Sunday 6 February 2011

Artesanal and Boutique

The OED definition for ‘Artesanal’ - a craftsman produced product, usually handmade.  Our possible definition, when the adjective is applied to beer, bread and icecream would be ‘more expensive, and of no discernible difference to its non-artesanal cousin’.

Artesanal cerveza will still be a blond beer, a lager.  It will still be a generic, fizzy, gut-distending liquid.  Of no noticeable difference to its South American brewed, germanically named euro-associate.  A Stellapilsner or a Heinekenweiser.

With artesanal icecream I find I can’t taste the difference between the mass produced ‘Arcor. Indus.
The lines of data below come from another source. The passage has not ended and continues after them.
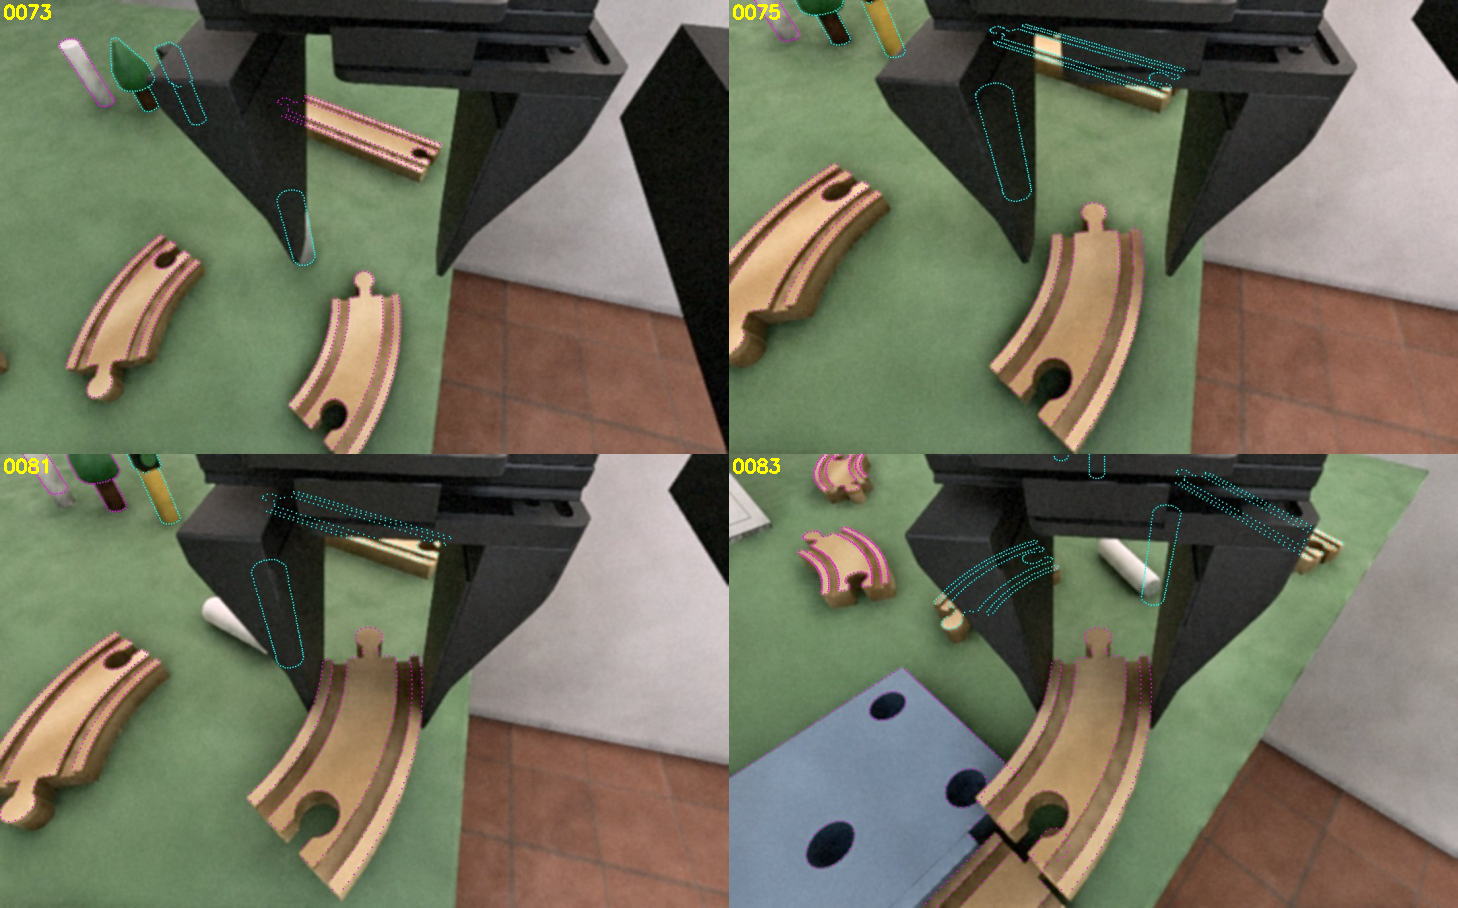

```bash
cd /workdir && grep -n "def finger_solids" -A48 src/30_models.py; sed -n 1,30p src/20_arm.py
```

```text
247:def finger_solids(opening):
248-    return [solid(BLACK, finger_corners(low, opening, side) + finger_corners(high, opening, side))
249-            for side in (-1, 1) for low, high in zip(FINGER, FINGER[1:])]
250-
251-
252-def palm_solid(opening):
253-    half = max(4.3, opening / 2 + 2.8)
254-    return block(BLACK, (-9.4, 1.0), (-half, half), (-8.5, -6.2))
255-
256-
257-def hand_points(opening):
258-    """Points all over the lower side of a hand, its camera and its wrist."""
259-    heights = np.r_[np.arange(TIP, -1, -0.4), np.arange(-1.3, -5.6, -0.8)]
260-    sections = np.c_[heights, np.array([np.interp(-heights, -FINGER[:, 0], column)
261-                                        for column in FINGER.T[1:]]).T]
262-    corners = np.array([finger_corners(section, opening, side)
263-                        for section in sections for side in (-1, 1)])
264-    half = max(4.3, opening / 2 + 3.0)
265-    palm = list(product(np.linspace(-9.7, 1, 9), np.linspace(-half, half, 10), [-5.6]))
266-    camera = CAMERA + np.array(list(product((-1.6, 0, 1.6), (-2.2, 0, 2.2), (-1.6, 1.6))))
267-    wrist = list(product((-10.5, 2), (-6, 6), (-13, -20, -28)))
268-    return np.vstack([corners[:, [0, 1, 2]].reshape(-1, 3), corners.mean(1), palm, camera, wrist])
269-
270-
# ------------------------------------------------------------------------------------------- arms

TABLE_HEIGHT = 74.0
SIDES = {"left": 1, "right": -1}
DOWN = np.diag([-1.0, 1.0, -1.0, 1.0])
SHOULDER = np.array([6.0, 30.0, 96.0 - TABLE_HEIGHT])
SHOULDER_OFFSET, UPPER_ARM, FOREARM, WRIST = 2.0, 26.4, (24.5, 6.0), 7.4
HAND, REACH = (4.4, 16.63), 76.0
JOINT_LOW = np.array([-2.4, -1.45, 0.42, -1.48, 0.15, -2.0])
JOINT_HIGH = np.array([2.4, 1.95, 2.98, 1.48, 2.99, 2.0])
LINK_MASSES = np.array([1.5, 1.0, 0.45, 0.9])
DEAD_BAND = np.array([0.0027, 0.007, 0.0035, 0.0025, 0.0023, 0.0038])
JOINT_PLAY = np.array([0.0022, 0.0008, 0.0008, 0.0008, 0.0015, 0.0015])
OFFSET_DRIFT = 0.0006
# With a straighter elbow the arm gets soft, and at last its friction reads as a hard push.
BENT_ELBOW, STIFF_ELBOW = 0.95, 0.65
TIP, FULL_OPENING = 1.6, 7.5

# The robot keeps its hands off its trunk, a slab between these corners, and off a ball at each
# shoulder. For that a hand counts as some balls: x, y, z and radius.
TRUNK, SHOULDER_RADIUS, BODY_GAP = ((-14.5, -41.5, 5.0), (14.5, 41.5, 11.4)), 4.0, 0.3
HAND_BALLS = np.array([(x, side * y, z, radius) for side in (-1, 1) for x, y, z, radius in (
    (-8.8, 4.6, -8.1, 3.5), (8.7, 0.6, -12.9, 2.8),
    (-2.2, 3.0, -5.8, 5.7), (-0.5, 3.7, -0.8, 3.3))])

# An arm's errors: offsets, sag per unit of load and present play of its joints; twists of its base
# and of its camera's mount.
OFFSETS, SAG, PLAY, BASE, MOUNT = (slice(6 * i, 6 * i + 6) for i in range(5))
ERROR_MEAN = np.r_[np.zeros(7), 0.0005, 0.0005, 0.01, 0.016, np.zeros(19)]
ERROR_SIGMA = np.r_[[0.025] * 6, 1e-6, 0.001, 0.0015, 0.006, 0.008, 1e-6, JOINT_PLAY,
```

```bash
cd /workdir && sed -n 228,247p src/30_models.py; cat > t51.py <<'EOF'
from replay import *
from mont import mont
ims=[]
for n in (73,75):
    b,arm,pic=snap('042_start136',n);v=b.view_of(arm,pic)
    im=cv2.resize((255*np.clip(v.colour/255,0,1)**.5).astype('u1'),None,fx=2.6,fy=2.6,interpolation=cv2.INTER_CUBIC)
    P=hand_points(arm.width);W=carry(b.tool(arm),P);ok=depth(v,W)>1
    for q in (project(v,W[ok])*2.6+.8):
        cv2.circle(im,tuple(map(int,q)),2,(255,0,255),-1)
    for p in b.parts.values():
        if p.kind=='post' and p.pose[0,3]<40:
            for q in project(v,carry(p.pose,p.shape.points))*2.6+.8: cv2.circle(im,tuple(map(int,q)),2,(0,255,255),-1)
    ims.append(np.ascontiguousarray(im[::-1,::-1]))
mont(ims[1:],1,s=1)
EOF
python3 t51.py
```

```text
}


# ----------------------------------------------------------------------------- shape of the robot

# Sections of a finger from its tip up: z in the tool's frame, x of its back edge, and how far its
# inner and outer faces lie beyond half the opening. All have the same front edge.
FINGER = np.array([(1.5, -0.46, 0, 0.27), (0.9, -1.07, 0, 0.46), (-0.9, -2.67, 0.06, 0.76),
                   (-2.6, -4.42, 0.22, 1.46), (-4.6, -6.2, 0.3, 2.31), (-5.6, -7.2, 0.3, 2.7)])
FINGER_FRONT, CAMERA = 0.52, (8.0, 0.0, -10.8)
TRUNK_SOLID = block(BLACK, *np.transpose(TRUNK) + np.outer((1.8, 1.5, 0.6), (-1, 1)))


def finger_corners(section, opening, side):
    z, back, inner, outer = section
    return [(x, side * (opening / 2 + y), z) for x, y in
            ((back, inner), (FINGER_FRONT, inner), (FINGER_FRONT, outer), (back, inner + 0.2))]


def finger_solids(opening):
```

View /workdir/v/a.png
Arg’ product and that of the handcrafed variety.  I even wonder if the appellation of artesanal applies to the fact that they take the mass produced and add a few nuts and give it a localised name?  I do, however, feel that several more weeks field research will be required to finally confirm this supposition.

The artesanal pan can be more problematic, both hit and miss.  A rustica will still be white, but might be more chewy.  But essentially on a blind tasting will be no different from the store purchased baguette.  It is a case of purchase more in hope than expectation.  Caveat Emptor.

As with all generalisations, you feel you have confirmed all the facts when along comes the exception.  It is the white bread rule.  If artesanal is non mass produced, made in small batches and sold locally, then our latest experience of tortas fritas and pan casero fit the artesanal title nicely, even if neither make the claim.

‘Siete Lagos‘, a much touted tourist route north from Angostura, a boutique resort where boutique and expensive are synonymous, is a mix of asphalt and grit.  As a cycling day it was a case of surviving convoys of car-induced grit storms, a pebbledash of loose stones and biting horseflies.  The scenery is a classic tourist ministry of picture postcard productions.  Flowering pastures, green lakes, steep valley sides, much of it viewed in a soft focus of pale, swirling dust clouds.  We were well warned, it is a classic cycle route, just don’t attempt it in super high season.  Interestingly, about 40 other cyclists chose to ignore the advice forbye ourselves.  It takes a lot of concentration, picking an immediate route that won’t leave you floundering in a lateral moraine of loose sand, sliding down the roadside berm.  Down and wipeout.  So, by the time we hit the hard top, fingers are stiff from gripping, body plated in a sweat-encrusted dust, mind tied tight from concentration.  The last few kilometres are an exhilarating downhill, fast, smooth and there, at the bottom of the hill is the perfect campground.  Lodged between two lakes, cropped grass, views of mountains, enough wind to deter the insects.  Perfect.  We are prospecting the possibilities for the actual tent position when a gent with his sons and a basket go by.  He shouts over: ‘Tortas Fritas?’  It’s his last bag and there’s no way we are letting anybody else get them.  Now comes the reason for holding a cache of small change and low denomination notes.  It is always a cash sale and there’s never change.  We don’t have quite enough, but he is keen to clear his basket, so we get the bargain.  ¿What are Tortas Fritas?  They make a deep fried pizza supper look healthy.  Take a piece of bread dough, shape it to a flat briquette, gaff it on a hook, then dip into a vat of boiling beef dripping.  Simple.  On another occasion the vendor suggested that we add a spreading of butter to help improve them, taking the grease-saturation index up to coronary cholesterol extreme.  As ‘gasolina para cyclistas’ at the end of an interesting day, it was nectar, but was it artesanal nectar?

The pan casero experience happened when the campground owner in Alumine offered to make some one evening.  It is a loaf baked in a conical cob bread oven, all the heat coming from the base.  It gives a thick, crusty bottom and arrived at our tent hot, ready to melt butter into.  No artesanal appellation again, but it fits our definition of good bread.